Венслидэйл, Брайан и Пеппер думали вовсе не так связно. Они всего лишь чувствовали, что не следовать за Адамом так же невозможно, как летать; попытка сопротивляться силе, ведущей их вперед, приведет к множеству сломанных ног, и им все равно придется ползти следом.
Адам и вовсе не думал. Что-то открылось в его сознании и полыхало.
Он усадил их на коробку.
– Здесь мы будем в безопасности, – бросил он.
– Э, – попытался Венслидэйл, – ты не думаешь, что наши матери и отцы…
– Насчет них не волнуйся, – откликнулся Адам высокомерно. – Я могу новых сделать. И никаких укладываний в постель к полдесятому тогда уж точно не будет. Если не хочешь, можешь вообще в постель не ложиться. Или комнату в порядок приводить, или что-то такое. Просто предоставьте все мне, и все будет здорово. – Он им маниакально улыбнулся. – Ко мне несколько новых друзей скоро придут, – сообщил он доверительно. – Вам они понравятся.

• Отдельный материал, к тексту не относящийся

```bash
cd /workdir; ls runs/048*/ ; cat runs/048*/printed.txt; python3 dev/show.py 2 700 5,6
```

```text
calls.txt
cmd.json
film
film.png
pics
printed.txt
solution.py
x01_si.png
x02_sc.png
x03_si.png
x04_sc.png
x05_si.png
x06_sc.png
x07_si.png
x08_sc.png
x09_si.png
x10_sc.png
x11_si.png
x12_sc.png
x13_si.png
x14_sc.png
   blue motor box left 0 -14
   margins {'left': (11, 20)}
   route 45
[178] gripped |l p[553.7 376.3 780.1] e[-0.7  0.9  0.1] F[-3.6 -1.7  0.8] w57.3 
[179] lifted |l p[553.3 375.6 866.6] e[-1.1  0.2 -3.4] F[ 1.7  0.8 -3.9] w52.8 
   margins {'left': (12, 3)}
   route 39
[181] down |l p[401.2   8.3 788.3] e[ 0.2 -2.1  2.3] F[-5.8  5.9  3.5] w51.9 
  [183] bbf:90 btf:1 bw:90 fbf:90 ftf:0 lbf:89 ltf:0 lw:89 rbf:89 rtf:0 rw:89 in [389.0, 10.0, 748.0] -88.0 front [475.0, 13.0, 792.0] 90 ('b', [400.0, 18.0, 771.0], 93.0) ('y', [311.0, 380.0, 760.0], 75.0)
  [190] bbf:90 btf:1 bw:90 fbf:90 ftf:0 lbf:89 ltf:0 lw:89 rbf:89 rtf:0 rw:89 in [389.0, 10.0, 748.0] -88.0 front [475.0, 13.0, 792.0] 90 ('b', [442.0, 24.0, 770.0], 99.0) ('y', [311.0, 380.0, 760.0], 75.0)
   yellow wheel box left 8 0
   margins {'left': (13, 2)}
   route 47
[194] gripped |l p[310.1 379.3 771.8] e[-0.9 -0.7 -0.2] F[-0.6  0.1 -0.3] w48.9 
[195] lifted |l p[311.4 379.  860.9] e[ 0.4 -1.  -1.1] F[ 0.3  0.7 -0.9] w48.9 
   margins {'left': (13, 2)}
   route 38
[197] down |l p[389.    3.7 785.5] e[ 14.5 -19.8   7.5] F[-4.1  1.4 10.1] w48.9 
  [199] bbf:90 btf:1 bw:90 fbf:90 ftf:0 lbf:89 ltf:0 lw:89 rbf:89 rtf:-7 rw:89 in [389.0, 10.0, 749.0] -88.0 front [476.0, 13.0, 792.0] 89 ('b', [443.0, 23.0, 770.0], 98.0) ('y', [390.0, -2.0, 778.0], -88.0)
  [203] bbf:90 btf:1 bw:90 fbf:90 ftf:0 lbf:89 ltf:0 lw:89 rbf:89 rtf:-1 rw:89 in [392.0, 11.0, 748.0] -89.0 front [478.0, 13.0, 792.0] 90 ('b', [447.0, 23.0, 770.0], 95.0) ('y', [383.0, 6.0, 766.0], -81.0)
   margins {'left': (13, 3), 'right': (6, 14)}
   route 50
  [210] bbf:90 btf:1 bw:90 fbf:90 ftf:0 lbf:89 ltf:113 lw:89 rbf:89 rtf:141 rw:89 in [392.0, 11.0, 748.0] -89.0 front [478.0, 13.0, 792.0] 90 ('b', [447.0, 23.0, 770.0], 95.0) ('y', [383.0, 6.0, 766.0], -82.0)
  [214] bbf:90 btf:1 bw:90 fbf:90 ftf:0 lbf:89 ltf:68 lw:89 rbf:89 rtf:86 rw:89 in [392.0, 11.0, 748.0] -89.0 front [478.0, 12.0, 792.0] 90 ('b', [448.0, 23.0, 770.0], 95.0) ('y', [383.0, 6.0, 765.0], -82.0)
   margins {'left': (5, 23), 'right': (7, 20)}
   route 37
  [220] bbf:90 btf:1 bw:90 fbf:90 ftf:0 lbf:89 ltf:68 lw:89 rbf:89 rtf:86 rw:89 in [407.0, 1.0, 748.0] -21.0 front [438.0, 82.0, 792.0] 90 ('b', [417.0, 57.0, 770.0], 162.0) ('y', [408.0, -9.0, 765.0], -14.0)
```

– Но… – начал было Венслидэйл.
– Вы только подумайте о том замечательном, что будет после, – с энтузиазмом прервал его Адам. – Америку сможете наполнить всякими новыми ковбоями, индейцами, полицейскими, гангстерами, героями мультиков, пришельцами из космоса и другими штуками. Разве это не чудесно будет?
Венслидэйл несчастно поглядел на двух других. Они все думали одну мысль, которую ни один из них даже в нормальное время не смог бы сносно произнести. Грубо говоря, она была такова – когда-то были настоящие ковбои и гангстеры, и это было здорово. И всегда будут ковбои и гангстеры понарошку, и это тоже было здорово. Но настоящие ковбои и гангстеры понарошку, которые были живые и неживые и могли быть положены обратно в коробку, когда они тебе надоедали – это, казалось им, было вовсе не здорово. Смысл игр в гангстеров, ковбоев, пришельцев и пиратов был в том, что можно было прекратить ими быть и пойти домой.
– Но прежде всего этого, – добавил Адам, – мы уж им всем покажем…
На площадке росло дерево. Оно не было очень большим, листья у него были желтыми, и свет, который оно получало через возбуждающе драматическое затемненное стекло, был неправильным светом. И оно жило на большем количестве наркотиков, чем олимпийский атлет, и в ветвях висели громкоговорители. Но это было дерево, и если полузакрыть глаза и глядеть на него сквозь искусственный водопад, можно было почти поверить, что смотришь на больное дерево сквозь туман слез.
Джейми Хернез любил под ним есть свой ланч. Начальник наорал бы на него, если бы узнал, но Джейми вырос на ферме, ферма эта была достаточно хороша, и он любил деревья и не хотел переезжать в город, но что он мог сделать? Эта работа не была плохой, а деньги были такими, о каких его отец и не мечтал. Дед его вообще о деньгах не мечтал. До пятнадцати лет он даже и не знал, что такое деньги. Но были времена, когда деревья были нужны, и горько, думал Джейми, что дети его вырастут, думая о деревьях, как о дровах, а внуки его будут думать о них, как об истории.
Но что можно было сделать? Где были деревья, теперь были большие фермы, где были маленькие фермы, теперь были площади, а где были площади, были по прежнему площади, и так жизнь и шла.